Making the voice of users heard
In practice, the above-mentioned research areas all overlap. For example, a live operating room view could be combined with biosensors and artificial intelligence that report the surgeon’s alertness levels during an operation lasting many hours.
In fact, DigiHealth is a multidisciplinary project that stretches from biochemistry to electrical engineering and economics. This surprising field of science relates to the fourth main area: assessing the usability and benefits of digital technologies. The perspective is both commercial and user-centred.
‘Which innovations are viable? Or how is the hospital’s digital decision-making system experienced and how does it save time and costs?’ Saarakkala asks. ‘Such questions can be investigated both through health economics and questionnaires, so that we don’t first spend years developing an app and then wonder why no one wants to use it.’
In this context, Oulu University Hospital has a strong role in DigiHealth. The objective is that all recruited researchers would also work to some extent in the hospital – if not in patient work then perhaps in network development work together with the IT department.
‘This will address practical situations and challenges. For example, the decision-making systems should be tested out in real working situations,’ says Professor Saarakkala. ‘We welcome all ideas and views about what kind of digital applications are needed in healthcare.’
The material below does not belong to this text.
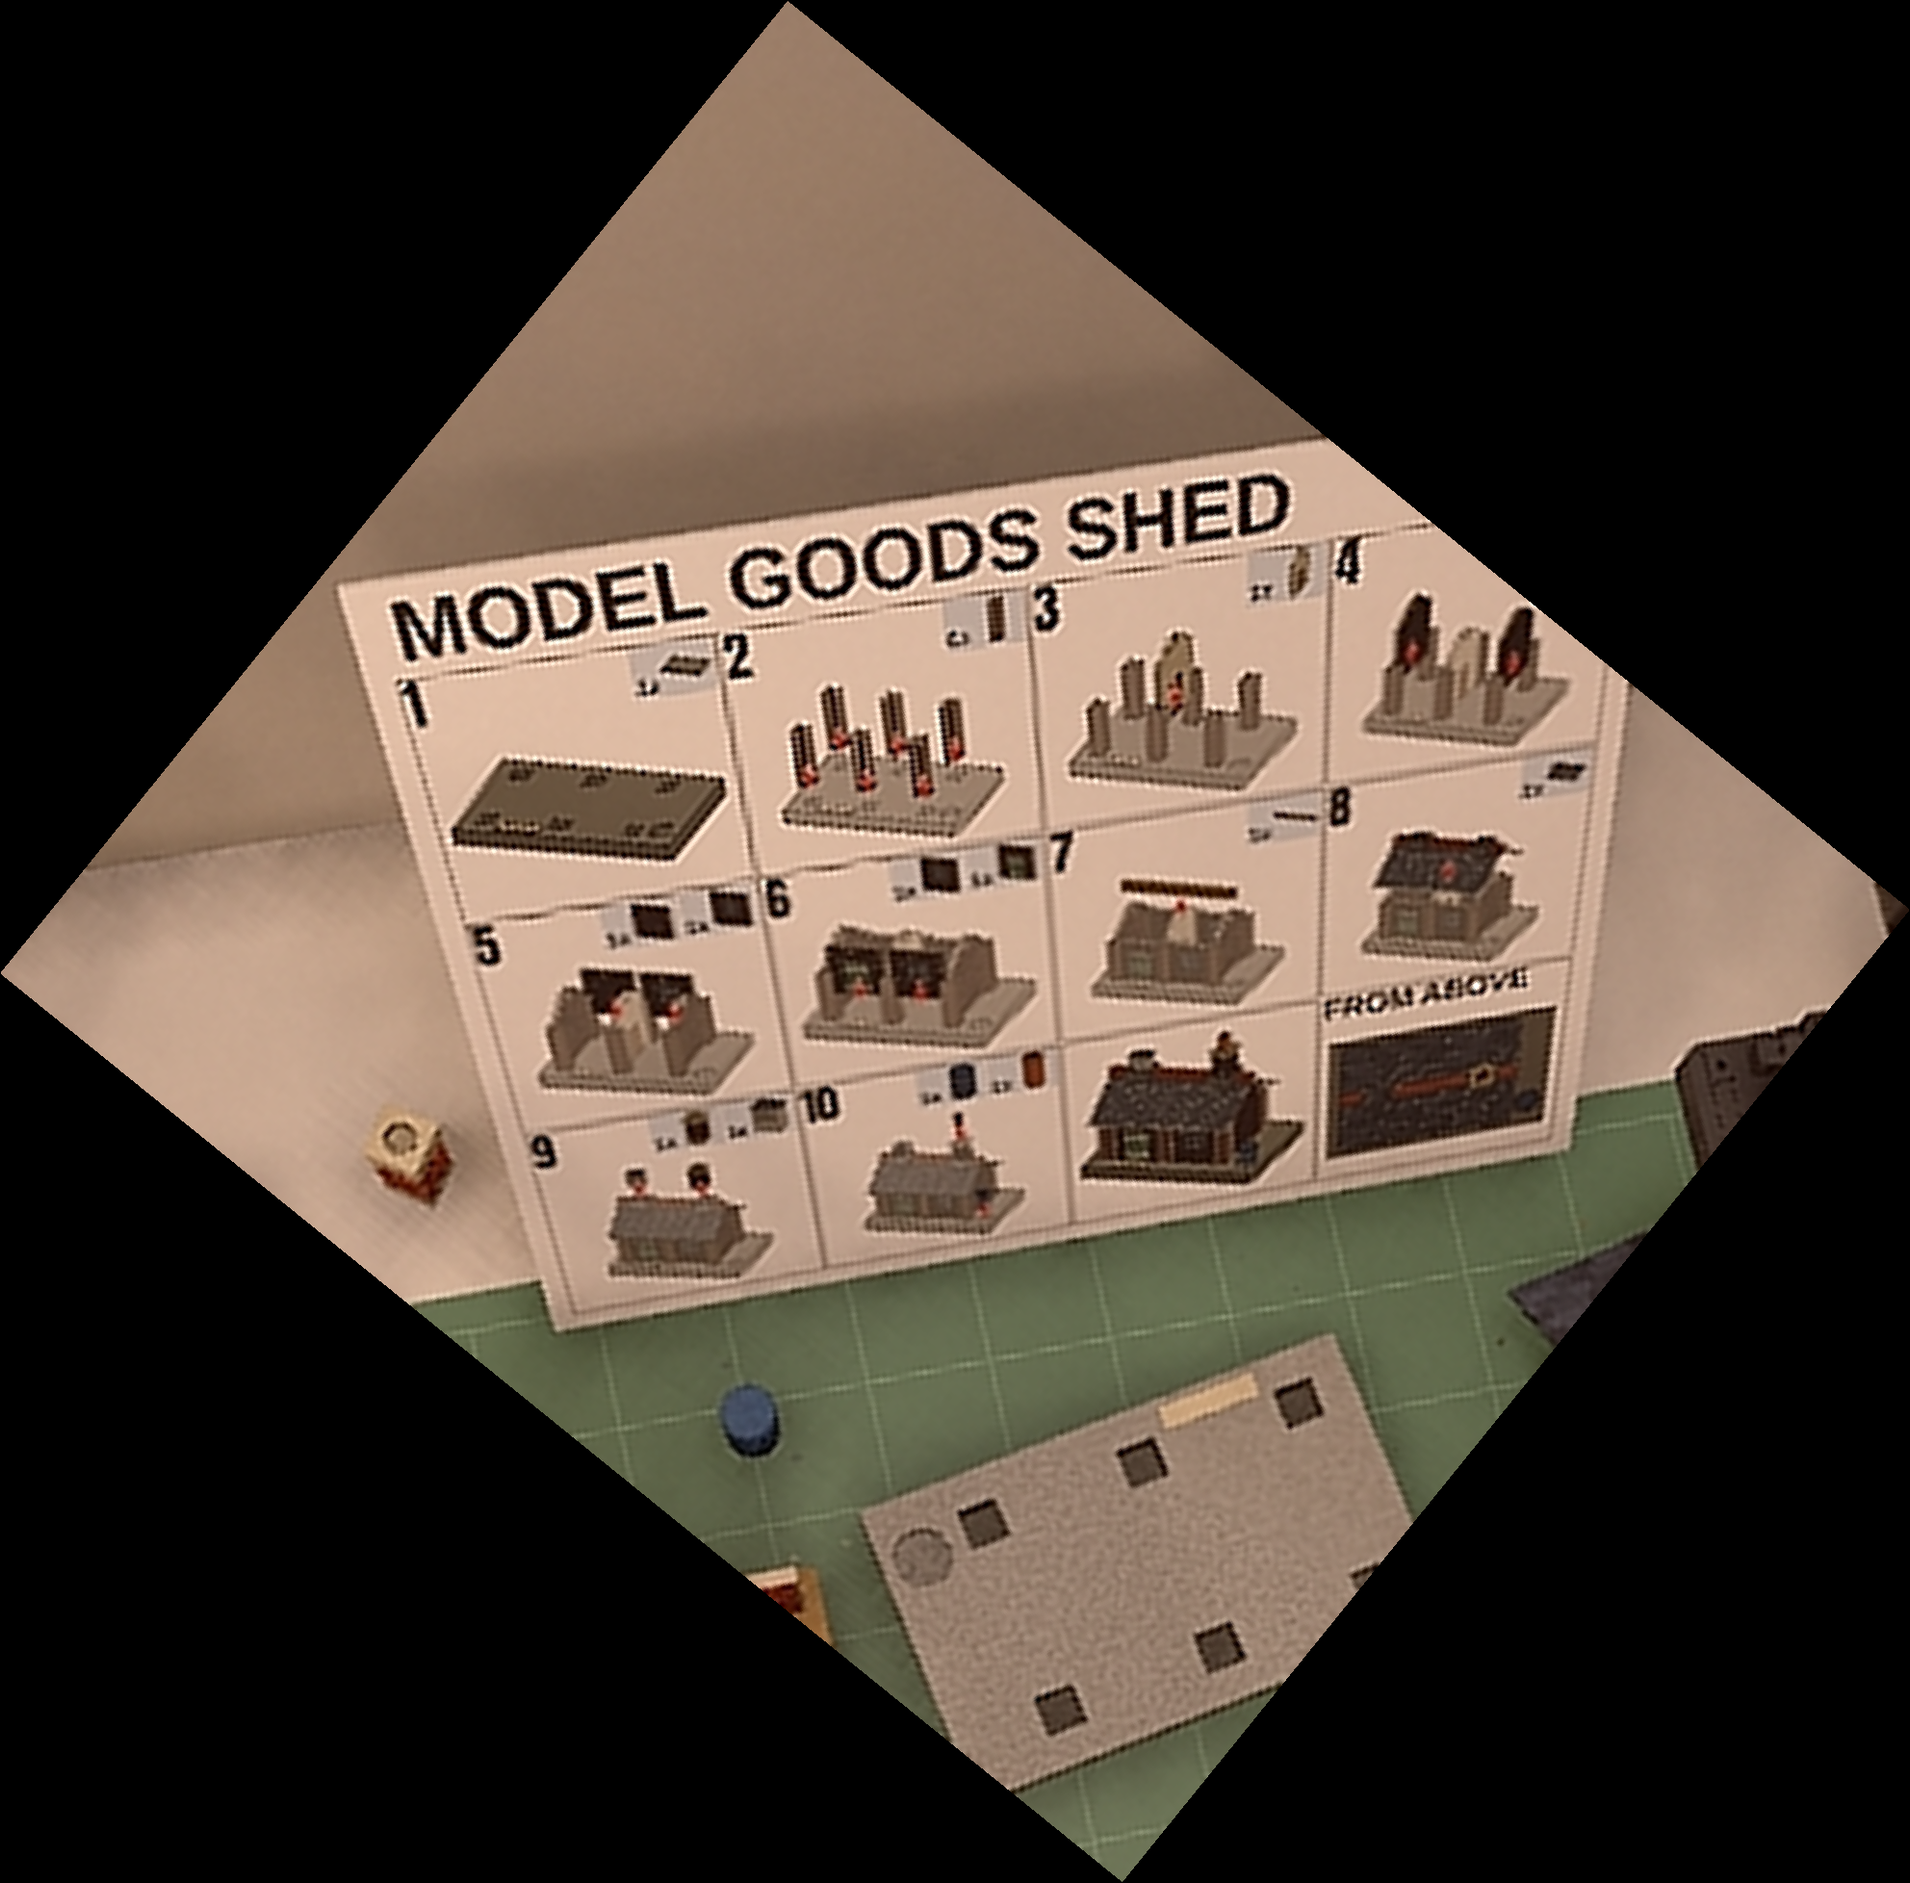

DigiHealth brings different parties together
Universities have an obligation to profile themselves; the aim of this is to raise the level of research. The Profi 5 funding received by DigiHealth will strengthen the research of the University of Oulu in the profiling area of digital health technologies.
‘We have never had such a large overall project as this,’ says Simo Saarakkala. Up until now, actors and sub-projects have been scattered. DigiHealth is the first project that aims to bring them all together.’
Research into health technology goes back a long way at Oulu, as does the cooperation between the University, OUH and technology companies. One of the earliest examples is the Polar Electron heart rate monitor, which was developed from the late 1970s onwards in cooperation between researchers, electronics designers and doctors.
Today, the University of Oulu develops technology such as biosensors, artificial intelligence, physiological signal analysis and 5G and 6G technology, all of which are essential in health technologies. Saarakkala is pleased with the evaluation of the Profi 5 International Expert Panel.
‘The University of Oulu was put in third place, after the University of Helsinki and Aalto University.’